プログラムノート④-II ショパン/前奏曲15番 「雨だれ」

こんばんは。

リサイタルまであと2週間!

プログラムノートも残すところあと2回となりました。

 

今回は先週に引き続きショパンの楽曲、

彼の作品の中でもよく耳にする「雨だれ」について。

 

この曲は全24曲からなる前奏曲op.28に収録されています。ショパンが尊敬していたバッハ平均律クラヴィーア曲集から大きな影響を受けたと言われており、平均律における24の全ての調性を用いて書かれています。

  

その曲集の中の第15番である雨だれ。

タイトルはショパン本人が命名したわけではありません。

 

この曲集を手掛けていた時、ショパンは恋人である女流作家のジョルジュ・サンドと地中海に浮かぶマヨルカ島に居ました。10月末、長雨が降り続けるある大嵐の日、もともと病弱であるショパンはお買い物に出かけた彼女の帰りを冷たい部屋で独り待ちます。自分に襲いかかる死の恐怖と孤独を抱えながら…。

"雨だれ"という題名はそんなショパンがピアノを弾いている音と、軒下からしたたり落ちる雨音とが微妙に調和していた、とサンドが書き記していることから生まれた通称…という説もあります。

 

そして、この曲の素晴らしいトリックは、

ABAという三部形式で成り立つ曲中で鳴り響く雨音が同じ音なのです。A部は、柔らかい陽の光が差し込む穏やかな雰囲気に対し、B部は死の淵で絶望に苛まれるショパンの悲痛な想いが聴こえてくるようです。この相対する2つのパートで鳴り響く雨の音は全く同じ音。

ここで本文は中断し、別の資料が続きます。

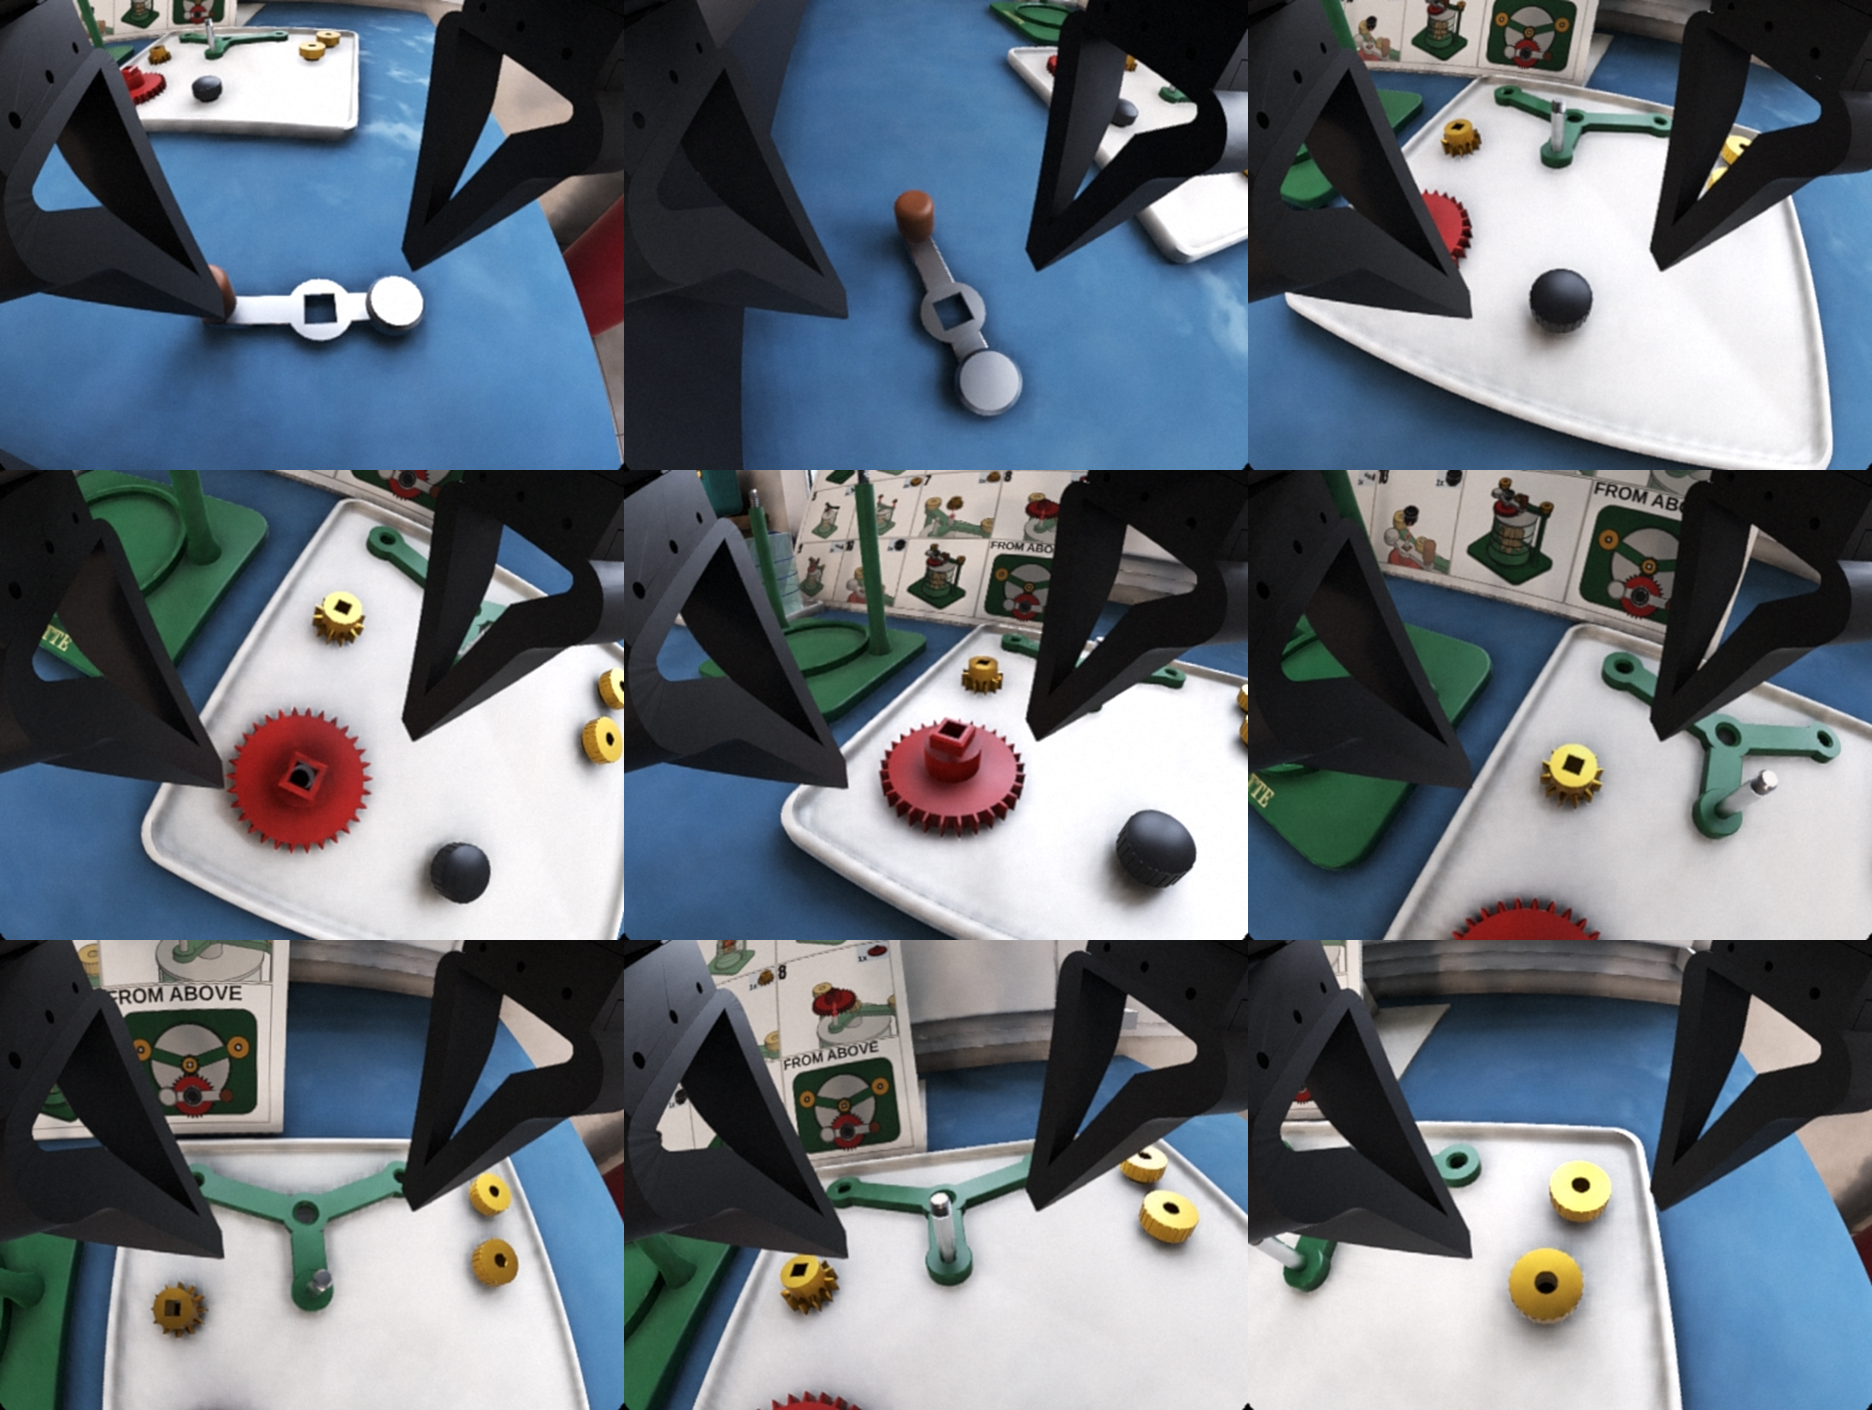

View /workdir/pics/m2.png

ショパンの楽譜にはAからBに入る導入部分を何度も書き直した跡があるので、彼自身も悩みながらもがきながら書いたのではないでしょうか。

 

 

 

さて、次回はついに最終回!

 

 

 

 

 

プログラムノート④-I ショパン/ノクターン 遺作 嬰ハ短調

 

こんばんは。

11月も残りわずかとなり、

リサイタルの本番が近づいてまいりました!

今日から3週に分けて、当日お届けするショパンの作品のついてブログを綴っていきたいと思います。

 

今回はノクターン 遺作 嬰ハ短調について。

1830年ごろ(当時20歳前後)ショパンが作曲したこの曲を捧げた相手は大好きな姉のルドヴィカでした。

 

ルドヴィカがピアノ協奏曲第2番短調を練習する時のための曲として書かれた、という説があります。
確かにピアノ協奏曲第2番にはこの遺作との共通点が所々に見られるのですが、このノクターンを練習用に使う…? 調も違い、歌い回しも違うので、果たして本当に練習用として献呈されたかは定かではありません。

 

もともとノクターンとして書かれた曲ではなく、

ルドヴィカがショパンの死後、彼の未出版作品のカタログを作った際に「夜想曲(ノクターン)風のレント(Lento w rodzaju Nokturna)」と記したことから、ノクターンに分類されることになりました。

 

 

 

1830年ショパンがこのノクターンを作曲したウィーンに到着したのは11月。

彼の故郷ワルシャワでは11月29日に、一部の士官候補生達がロシアの支配に反抗し、コンスタンチン大公を暗殺しようとする事件が起こります。

それをきっかけに両国は緊張状態に入り、ポーランドとロシアの間で本格的に戦争が起こる気配が漂い始めました。

 

大好きな故郷にいる愛すべき家族、友人達がいったいどんな危険にさらされてしまうのか…

不安に駆られ、祖国の平和を想い、家族の安否を願い…。

そんな中で書かれたこのノクターン

同時期に作曲された歌曲《願い》の中にある一節に

 

…もしも私がこの木立の小鳥なら、
 他のどんな場所でも歌わないわ、
 湖のためでも、森のためでもなく、
 だけどいつまでも永遠に、
 貴方の窓辺で、ただ貴方のためだけに……

 

と、あります。

小鳥になってすぐ家族の元へ飛んでいき、

自身が作曲した美しい音楽を届けたい、と想っていたのではないでしょうか。

 

このノクターンは胸を切るような物悲しいメロディーを切々と歌い続けますが、最後は明るい和音で終わります。

祖国と家族への愛。

どんな悲しみにくれようともその二つへの想いは変わらず心にいつも持ち続けていたのかもしれません。